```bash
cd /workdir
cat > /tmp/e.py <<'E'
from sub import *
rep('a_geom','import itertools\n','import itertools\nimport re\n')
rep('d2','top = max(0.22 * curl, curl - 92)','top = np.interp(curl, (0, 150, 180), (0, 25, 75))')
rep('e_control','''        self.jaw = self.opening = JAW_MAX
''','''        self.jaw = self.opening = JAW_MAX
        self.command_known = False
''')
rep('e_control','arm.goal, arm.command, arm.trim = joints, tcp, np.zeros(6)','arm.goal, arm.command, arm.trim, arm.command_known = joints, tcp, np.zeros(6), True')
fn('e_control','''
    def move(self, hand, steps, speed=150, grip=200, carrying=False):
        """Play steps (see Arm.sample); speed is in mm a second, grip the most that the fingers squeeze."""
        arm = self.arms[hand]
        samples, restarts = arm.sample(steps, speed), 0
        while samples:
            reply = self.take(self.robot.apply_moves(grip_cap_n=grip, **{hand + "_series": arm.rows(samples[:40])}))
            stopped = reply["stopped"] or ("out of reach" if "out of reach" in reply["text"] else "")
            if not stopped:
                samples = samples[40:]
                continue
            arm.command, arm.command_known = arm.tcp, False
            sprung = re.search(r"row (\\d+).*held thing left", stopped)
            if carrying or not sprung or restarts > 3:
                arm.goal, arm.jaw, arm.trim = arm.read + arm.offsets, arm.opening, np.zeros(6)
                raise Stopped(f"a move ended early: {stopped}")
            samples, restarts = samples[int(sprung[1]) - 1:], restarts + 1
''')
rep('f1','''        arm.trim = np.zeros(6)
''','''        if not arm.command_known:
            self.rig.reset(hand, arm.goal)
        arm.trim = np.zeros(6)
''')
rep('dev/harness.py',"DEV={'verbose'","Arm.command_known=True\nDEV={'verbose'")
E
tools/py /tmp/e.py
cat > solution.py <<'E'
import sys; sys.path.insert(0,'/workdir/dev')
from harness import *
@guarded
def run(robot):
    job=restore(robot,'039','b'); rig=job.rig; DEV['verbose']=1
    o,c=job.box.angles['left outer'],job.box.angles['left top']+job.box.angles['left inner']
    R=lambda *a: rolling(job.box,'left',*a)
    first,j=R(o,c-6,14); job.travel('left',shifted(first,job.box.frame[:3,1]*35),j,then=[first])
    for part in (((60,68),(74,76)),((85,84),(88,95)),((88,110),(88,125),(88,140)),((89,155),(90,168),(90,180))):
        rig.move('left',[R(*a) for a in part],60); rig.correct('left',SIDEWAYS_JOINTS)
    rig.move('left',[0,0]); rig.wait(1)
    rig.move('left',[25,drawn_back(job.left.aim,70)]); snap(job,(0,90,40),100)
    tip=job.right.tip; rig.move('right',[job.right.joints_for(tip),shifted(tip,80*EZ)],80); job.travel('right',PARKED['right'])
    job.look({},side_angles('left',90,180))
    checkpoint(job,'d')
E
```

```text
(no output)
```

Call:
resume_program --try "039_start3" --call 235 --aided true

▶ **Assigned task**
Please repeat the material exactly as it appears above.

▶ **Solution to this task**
```bash
cd /workdir
cat > /tmp/e.py <<'E'
from sub import *
rep('a_geom','import itertools\n','import itertools\nimport re\n')
rep('d2','top = max(0.22 * curl, curl - 92)','top = np.interp(curl, (0, 150, 180), (0, 25, 75))')
rep('e_control','''        self.jaw = self.opening = JAW_MAX
''','''        self.jaw = self.opening = JAW_MAX
        self.command_known = False
''')
rep('e_control','arm.goal, arm.command, arm.trim = joints, tcp, np.zeros(6)','arm.goal, arm.command, arm.trim, arm.command_known = joints, tcp, np.zeros(6), True')
fn('e_control','''
    def move(self, hand, steps, speed=150, grip=200, carrying=False):
        """Play steps (see Arm.sample); speed is in mm a second, grip the most that the fingers squeeze."""
        arm = self.arms[hand]
        samples, restarts = arm.sample(steps, speed), 0
        while samples:
            reply = self.take(self.robot.apply_moves(grip_cap_n=grip, **{hand + "_series": arm.rows(samples[:40])}))
            stopped = reply["stopped"] or ("out of reach" if "out of reach" in reply["text"] else "")
            if not stopped:
                samples = samples[40:]
                continue
            arm.command, arm.command_known = arm.tcp, False
            sprung = re.search(r"row (\\d+).*held thing left", stopped)
            if carrying or not sprung or restarts > 3:
                arm.goal, arm.jaw, arm.trim = arm.read + arm.offsets, arm.opening, np.zeros(6)
                raise Stopped(f"a move ended early: {stopped}")
            samples, restarts = samples[int(sprung[1]) - 1:], restarts + 1
''')
rep('f1','''        arm.trim = np.zeros(6)
''','''        if not arm.command_known:
            self.rig.reset(hand, arm.goal)
        arm.trim = np.zeros(6)
''')
rep('dev/harness.py',"DEV={'verbose'","Arm.command_known=True\nDEV={'verbose'")
E
tools/py /tmp/e.py
cat > solution.py <<'E'
import sys; sys.path.insert(0,'/workdir/dev')
from harness import *
@guarded
def run(robot):
    job=restore(robot,'039','b'); rig=job.rig; DEV['verbose']=1
    o,c=job.box.angles['left outer'],job.box.angles['left top']+job.box.angles['left inner']
    R=lambda *a: rolling(job.box,'left',*a)
    first,j=R(o,c-6,14); job.travel('left',shifted(first,job.box.frame[:3,1]*35),j,then=[first])
    for part in (((60,68),(74,76)),((85,84),(88,95)),((88,110),(88,125),(88,140)),((89,155),(90,168),(90,180))):
        rig.move('left',[R(*a) for a in part],60); rig.correct('left',SIDEWAYS_JOINTS)
    rig.move('left',[0,0]); rig.wait(1)
    rig.move('left',[25,drawn_back(job.left.aim,70)]); snap(job,(0,90,40),100)
    tip=job.right.tip; rig.move('right',[job.right.joints_for(tip),shifted(tip,80*EZ)],80); job.travel('right',PARKED['right'])
    job.look({},side_angles('left',90,180))
    checkpoint(job,'d')
E
```

```text
(no output)
```

Call:
resume_program --try "039_start3" --call 235 --aided true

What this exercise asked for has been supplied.